Udoh re-signed with the Vikings on March 18, 2023. He suffered a quad injury in Week 2 and was placed on injured reserve on September 19, 2023.

===New Orleans Saints===
On March 19, 2024, Udoh signed with the New Orleans Saints. He made 14 appearances for New Orleans during the 2024 season, including one start.

===Tennessee Titans===
On April 17, 2025, Udoh signed with the Tennessee Titans.

===Arizona Cardinals===
On March 20, 2026, Udoh signed a one-year, $1.4 million contract with the Arizona Cardinals.

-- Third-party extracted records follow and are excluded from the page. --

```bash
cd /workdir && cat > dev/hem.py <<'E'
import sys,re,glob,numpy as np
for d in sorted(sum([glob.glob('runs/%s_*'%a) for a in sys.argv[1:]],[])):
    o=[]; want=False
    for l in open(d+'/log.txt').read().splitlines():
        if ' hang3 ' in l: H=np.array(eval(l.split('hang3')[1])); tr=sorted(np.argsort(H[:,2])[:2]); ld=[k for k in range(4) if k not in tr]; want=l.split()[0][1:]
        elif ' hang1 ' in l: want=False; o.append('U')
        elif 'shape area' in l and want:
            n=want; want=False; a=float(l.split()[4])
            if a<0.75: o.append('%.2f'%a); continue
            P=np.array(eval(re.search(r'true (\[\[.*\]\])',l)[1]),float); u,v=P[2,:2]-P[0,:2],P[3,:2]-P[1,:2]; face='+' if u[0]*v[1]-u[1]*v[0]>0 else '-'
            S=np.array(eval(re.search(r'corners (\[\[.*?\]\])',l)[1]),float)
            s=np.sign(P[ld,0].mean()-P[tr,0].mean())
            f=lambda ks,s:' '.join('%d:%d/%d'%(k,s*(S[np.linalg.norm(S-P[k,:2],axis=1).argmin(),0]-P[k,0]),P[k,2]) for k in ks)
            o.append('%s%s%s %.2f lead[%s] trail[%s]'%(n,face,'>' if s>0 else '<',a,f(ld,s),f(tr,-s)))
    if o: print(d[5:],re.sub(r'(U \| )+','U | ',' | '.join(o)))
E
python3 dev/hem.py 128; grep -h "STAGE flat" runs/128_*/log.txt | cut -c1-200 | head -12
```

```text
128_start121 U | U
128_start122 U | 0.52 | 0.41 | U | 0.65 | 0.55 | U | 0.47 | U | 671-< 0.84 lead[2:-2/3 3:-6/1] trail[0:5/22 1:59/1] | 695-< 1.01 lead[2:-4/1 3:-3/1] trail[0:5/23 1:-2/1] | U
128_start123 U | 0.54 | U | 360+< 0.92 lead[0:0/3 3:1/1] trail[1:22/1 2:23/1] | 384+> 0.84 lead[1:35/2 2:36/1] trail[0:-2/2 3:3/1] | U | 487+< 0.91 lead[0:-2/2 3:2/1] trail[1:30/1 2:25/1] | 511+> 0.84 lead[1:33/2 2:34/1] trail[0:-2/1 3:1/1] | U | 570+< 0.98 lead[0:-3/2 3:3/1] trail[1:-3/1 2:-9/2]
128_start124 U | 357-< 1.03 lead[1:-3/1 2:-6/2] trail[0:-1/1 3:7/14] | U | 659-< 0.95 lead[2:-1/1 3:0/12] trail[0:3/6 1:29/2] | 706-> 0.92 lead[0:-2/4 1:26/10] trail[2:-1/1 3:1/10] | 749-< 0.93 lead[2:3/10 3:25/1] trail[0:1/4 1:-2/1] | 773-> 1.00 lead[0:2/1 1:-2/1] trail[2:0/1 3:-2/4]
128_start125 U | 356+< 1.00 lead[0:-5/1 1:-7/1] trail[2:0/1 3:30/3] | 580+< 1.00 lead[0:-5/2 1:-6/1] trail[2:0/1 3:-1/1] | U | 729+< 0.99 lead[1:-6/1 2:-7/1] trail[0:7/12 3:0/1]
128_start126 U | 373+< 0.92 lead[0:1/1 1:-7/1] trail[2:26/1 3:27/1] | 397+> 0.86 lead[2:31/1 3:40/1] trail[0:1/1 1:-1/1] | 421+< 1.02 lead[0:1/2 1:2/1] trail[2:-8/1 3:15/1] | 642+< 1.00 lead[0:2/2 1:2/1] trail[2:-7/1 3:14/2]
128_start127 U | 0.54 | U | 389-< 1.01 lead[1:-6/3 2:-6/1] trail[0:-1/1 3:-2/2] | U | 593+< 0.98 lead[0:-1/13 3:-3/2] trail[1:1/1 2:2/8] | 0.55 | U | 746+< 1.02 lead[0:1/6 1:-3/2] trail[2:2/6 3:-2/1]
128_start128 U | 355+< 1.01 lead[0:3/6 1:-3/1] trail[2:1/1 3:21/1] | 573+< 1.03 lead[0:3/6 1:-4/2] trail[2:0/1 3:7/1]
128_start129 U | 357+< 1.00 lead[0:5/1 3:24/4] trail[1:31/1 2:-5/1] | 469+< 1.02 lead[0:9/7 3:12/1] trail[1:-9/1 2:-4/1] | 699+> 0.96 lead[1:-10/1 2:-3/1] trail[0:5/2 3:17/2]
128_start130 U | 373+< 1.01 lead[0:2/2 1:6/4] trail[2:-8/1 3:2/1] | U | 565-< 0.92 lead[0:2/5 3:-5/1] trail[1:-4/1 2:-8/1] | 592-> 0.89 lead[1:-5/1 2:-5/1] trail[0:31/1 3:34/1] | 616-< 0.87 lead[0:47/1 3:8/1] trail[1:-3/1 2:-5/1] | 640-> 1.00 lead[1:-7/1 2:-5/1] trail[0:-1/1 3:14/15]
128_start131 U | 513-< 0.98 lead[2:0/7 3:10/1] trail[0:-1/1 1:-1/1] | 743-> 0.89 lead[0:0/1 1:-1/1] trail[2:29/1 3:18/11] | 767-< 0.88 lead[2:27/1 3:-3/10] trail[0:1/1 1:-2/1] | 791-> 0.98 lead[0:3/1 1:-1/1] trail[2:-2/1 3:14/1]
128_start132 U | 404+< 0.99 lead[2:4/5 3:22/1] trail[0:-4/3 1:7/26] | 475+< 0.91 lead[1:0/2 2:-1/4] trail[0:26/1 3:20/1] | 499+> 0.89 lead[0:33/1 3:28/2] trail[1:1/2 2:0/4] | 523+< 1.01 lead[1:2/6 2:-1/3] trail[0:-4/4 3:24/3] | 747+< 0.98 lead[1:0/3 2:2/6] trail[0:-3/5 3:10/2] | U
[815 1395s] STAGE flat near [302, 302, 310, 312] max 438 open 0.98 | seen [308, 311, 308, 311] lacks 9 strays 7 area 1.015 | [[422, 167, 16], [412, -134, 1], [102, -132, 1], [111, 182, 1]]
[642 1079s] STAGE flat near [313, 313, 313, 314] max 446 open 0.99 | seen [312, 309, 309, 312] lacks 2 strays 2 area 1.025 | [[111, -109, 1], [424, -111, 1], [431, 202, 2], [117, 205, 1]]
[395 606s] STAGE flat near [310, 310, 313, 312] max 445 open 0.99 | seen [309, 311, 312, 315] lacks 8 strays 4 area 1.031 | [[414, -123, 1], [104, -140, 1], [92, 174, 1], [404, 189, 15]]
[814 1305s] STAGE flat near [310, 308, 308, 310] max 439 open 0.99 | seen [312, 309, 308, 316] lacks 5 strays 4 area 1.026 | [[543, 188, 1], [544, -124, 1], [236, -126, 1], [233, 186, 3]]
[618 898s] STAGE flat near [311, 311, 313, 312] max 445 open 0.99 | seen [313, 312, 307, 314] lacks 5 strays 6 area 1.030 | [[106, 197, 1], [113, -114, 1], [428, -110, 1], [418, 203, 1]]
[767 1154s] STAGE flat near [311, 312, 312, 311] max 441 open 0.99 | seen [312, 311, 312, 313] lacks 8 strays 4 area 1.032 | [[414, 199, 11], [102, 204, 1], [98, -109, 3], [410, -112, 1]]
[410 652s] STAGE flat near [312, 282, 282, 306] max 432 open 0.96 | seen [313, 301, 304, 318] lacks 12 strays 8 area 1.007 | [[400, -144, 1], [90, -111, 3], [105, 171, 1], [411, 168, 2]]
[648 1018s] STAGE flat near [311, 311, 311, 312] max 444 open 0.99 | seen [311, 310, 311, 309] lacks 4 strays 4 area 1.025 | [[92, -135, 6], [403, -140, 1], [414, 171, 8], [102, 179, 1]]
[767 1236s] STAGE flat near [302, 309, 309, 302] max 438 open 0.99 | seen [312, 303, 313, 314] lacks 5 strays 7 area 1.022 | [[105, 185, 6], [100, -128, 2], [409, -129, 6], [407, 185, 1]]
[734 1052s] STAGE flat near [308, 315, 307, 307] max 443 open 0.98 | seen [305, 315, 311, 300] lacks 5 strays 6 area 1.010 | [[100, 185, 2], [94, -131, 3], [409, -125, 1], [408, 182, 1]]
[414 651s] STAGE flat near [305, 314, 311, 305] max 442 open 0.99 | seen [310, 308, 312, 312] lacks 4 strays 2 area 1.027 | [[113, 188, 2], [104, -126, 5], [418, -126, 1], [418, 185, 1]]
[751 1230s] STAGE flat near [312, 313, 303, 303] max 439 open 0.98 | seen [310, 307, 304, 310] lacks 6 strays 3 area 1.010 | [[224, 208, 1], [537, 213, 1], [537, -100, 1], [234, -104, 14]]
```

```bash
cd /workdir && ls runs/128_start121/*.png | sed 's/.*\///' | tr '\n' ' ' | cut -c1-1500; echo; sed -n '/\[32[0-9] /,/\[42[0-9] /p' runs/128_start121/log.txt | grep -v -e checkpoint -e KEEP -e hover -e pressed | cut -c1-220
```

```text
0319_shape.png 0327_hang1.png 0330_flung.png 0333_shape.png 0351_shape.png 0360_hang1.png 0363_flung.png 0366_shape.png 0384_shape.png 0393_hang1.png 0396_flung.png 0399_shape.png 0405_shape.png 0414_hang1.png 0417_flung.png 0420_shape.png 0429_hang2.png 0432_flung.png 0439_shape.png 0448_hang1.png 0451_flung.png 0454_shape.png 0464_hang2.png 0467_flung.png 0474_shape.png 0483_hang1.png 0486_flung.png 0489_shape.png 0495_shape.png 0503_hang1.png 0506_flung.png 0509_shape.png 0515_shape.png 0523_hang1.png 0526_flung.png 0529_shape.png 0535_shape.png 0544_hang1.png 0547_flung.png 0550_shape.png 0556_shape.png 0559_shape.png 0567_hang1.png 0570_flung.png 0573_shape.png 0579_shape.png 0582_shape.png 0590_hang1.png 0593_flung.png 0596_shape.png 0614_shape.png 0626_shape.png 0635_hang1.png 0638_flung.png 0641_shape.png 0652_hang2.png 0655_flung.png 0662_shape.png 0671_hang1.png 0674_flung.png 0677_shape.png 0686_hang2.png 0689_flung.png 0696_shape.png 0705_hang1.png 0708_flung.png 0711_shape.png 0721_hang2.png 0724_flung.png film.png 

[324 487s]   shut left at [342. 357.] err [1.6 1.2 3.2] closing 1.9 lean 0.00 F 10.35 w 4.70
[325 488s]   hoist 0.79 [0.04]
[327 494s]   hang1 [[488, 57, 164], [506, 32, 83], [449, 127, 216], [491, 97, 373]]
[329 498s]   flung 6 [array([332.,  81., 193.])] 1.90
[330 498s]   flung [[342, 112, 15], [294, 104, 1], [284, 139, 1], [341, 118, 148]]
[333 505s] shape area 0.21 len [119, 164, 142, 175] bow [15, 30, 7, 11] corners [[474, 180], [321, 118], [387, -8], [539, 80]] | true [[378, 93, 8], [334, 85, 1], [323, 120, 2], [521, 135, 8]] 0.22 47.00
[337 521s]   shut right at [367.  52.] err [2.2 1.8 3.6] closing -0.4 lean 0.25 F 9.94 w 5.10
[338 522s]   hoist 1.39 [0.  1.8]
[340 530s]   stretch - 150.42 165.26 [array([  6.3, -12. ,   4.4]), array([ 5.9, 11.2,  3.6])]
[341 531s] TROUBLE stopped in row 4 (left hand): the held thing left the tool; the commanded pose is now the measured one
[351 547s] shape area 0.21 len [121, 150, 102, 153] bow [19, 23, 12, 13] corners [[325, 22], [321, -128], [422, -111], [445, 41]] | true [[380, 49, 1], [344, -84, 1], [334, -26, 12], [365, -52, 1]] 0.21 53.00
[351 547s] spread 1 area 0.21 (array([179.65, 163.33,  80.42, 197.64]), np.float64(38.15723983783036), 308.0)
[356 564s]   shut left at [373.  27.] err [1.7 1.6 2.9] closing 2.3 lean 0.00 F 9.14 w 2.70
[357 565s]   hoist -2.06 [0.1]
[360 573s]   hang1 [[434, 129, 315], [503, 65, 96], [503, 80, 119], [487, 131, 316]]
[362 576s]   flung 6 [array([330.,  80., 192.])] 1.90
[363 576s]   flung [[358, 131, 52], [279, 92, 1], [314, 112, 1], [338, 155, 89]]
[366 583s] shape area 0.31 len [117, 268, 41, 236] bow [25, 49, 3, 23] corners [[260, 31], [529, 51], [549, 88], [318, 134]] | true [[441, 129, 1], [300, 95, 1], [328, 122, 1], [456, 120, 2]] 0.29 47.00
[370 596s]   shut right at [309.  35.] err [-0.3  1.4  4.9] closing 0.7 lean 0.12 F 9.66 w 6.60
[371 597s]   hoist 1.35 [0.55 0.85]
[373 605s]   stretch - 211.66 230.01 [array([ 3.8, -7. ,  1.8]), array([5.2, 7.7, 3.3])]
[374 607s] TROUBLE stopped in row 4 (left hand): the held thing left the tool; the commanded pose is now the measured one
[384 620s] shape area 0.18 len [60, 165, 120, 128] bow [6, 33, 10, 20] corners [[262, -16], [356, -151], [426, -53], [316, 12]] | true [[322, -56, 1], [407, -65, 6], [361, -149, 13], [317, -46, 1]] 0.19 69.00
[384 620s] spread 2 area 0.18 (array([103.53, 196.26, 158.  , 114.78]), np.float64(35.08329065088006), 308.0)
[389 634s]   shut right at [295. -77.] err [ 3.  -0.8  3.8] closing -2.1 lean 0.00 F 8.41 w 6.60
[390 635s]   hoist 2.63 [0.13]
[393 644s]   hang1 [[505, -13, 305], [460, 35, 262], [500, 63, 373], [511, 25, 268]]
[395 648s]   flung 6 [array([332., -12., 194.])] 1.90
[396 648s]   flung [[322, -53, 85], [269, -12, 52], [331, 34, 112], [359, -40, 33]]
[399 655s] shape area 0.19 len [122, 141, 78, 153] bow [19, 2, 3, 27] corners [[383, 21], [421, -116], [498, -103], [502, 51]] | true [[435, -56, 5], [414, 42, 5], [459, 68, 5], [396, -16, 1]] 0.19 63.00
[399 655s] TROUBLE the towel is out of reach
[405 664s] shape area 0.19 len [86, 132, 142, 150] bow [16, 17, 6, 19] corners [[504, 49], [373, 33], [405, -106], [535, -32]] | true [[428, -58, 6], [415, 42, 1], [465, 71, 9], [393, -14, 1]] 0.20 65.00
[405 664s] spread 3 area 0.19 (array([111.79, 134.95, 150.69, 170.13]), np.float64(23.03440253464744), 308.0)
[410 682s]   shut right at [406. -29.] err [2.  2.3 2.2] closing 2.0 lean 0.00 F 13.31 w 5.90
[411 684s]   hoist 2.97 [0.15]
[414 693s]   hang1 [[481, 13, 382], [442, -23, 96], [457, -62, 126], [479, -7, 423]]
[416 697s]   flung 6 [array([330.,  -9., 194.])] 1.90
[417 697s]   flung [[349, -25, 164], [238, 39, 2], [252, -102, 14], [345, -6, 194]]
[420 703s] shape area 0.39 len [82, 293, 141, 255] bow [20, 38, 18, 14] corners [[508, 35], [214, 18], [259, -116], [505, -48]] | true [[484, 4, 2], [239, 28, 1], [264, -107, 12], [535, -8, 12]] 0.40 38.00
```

He was released on August 30.

==Personal life==
Udoh is of Nigerian descent.

On October 31, 2022, Udoh was arrested during the Vikings' bye week for falsely being accused of following a woman into a bathroom at a bar and refusing to leave and was charged with disorderly conduct and resisting arrest. The charges were later dismissed and his lawyer characterized the arrest as unlawful due to the evidence proving that he never entered the bathroom with a woman.

In May 2023, Udoh was cited on three occasions for traffic violations. Two of these incidents were for speeding, including driving 97 MPH in a 55 MPH zone on I-94 in St. Paul, Minnesota. He was also charged with reckless driving in a separate incident two days later.